機能性胃腸症とは

機能性胃腸症とは、内視鏡などの一般的検査で異常が認められないのに、胃の痛みや胃もたれ、食欲不振などの症状を感じることをいいます。以前は「慢性胃炎」などと診断されていましたが、胃粘膜には炎症がないことから近年では「機能性胃腸症」と呼ばれるようになっています。

 

 

機能性胃腸症の原因

 機能性胃腸症の原因ははっきりと分かっていませんが、精神的・身体的なストレスや生活習慣の乱れなどが関係すると考えられています。ストレスによる緊張状態が、胃の運動機能の低下や知覚神経の過敏を引き起こし、胃もたれや胃の痛みが現れるとされています。

 

 

機能性胃腸症の症状

機能性胃腸症は自覚症状などにより次のように分類されます。

 ・運動不全型

胃の拡張機能や収縮機能の低下による、胃もたれ・膨満感・食欲不振・吐き気・嘔吐などを主訴とするもの。日本人の機能性胃腸症の6割を占める。

 ・潰瘍型

知覚神経の過敏や胃酸の分泌過多などによる、みぞおちの痛みや胸焼けなどの症状を中心とするもの。

 ・非特異型

いずれかの症状があるが、上記2つの型に当てはまらないもの。

 

 

機能性胃腸症の治療

 治療の中心は、症状に合わせた薬物療法となります。低下した運動機能を改善する薬や胃酸の分泌を抑える薬、ストレスを和らげるための抗不安薬などが用いられます。日常生活では、規則正しく食事をとり消化の良いものを食べる、休養や睡眠・適度な運動などでストレスをためないようにするといったことを心がけるのが大切です。

 

効果的な漢方薬治療と対策

漢方では胃腸のはたらきに関わるのは「肝」と「脾」です。ストレスにより精神活動に関わる肝の働きが失調すると、消化吸収を担う脾の機能が低下するとされています。脾の低下は更にエネルギーである「気」を不足させ、意欲低下や疲労倦怠感などの原因となります。従って機能性胃腸症の治療には脾胃(胃腸)を整えることや肝を抑えることが必要であり、こういった作用を持つ漢方薬が有効となります。

 

人参湯・・・脾を補い整える代表的な生薬「人参」を中心とし、お腹を温めて痛みをとり、消化管内の余分な水を取り除く作用もある漢方薬です。主に体力がなく冷え性で、下痢をしやすいような人に向いています。

 

六君子湯・・・脾胃の機能を整え、気を補い、体に滞った水の代謝を良くする作用があります。
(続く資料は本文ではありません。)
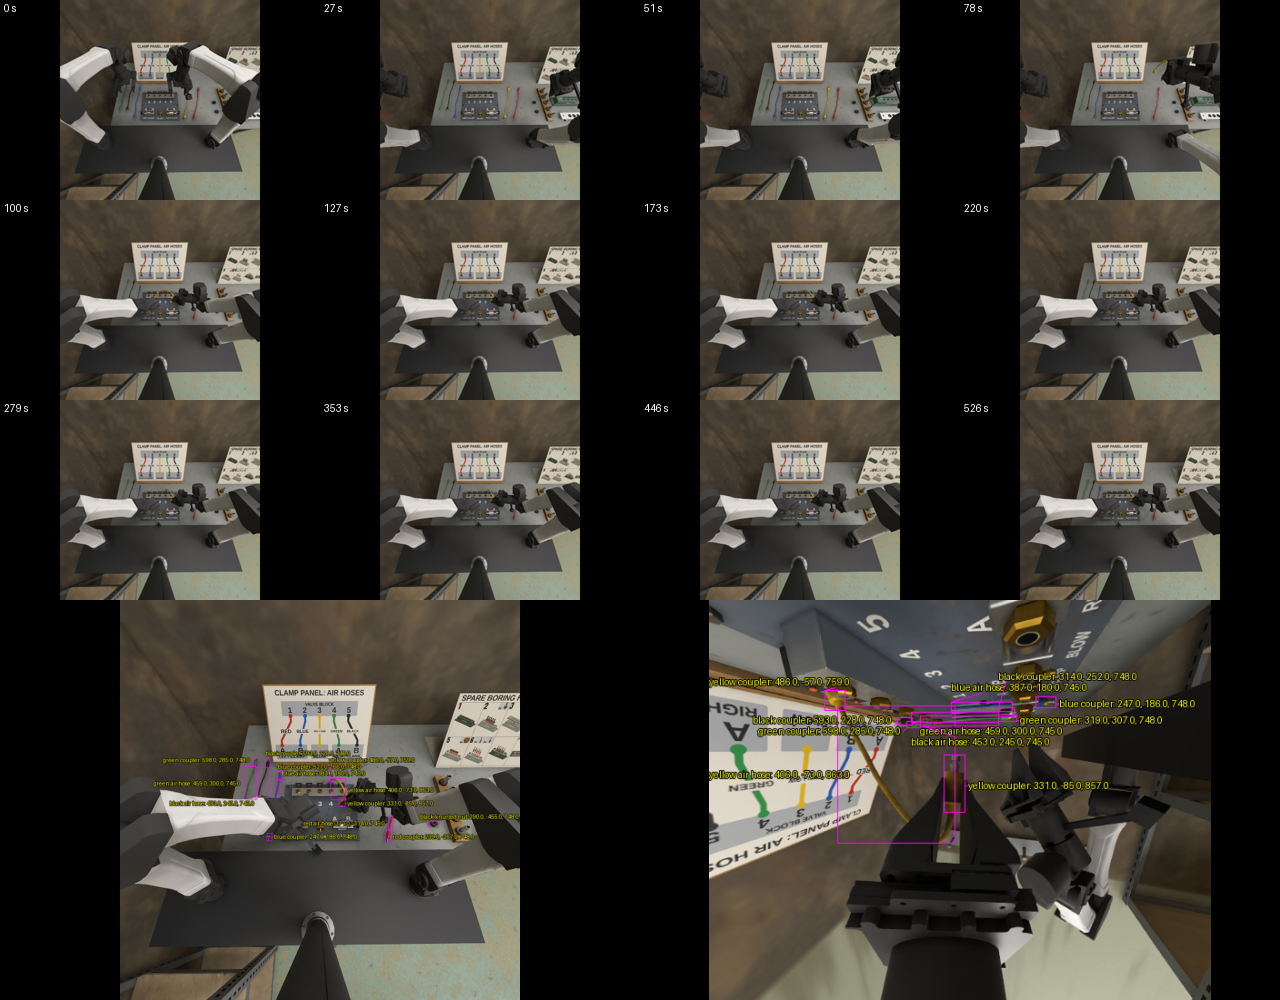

機能性胃腸症では運動不全型の第一選択薬ともされる漢方薬です。最近の研究では食欲改善効果があることも分かっています。

 

半夏瀉心湯・・・消化吸収を改善し、吐き気を抑え、余分な水を取り除くなどの作用があります。精神的ストレスからくる消化不良などによく用いられる漢方薬です。体力中程度で、みぞおちがつかえた感じや、お腹がゴロゴロと鳴るような症状がある人に効果的です。

 

安中散・・・脾胃を温めて痛みをとる作用や、気の流れを改善する作用があります。やせ型で冷えがあり、神経の使い過ぎで胃痛や胸焼け・胃もたれなどを起こすような人に効果的です。

 

抑肝散・・・名前の通り肝の高ぶりを抑え、精神神経症状を改善する代表的な漢方薬です。特にイライラして感情を抑えられなかったり、不眠になったりするタイプの人に向いています。このような抗ストレス作用により、精神と関連する胃腸の働きを改善する効果があります。

 

補中益気湯・・・脾胃の働きを正常に整え、消化吸収を改善して気を補い元気をつける漢方薬です。体力が弱り疲労感が強いタイプの胃腸虚弱に適しています。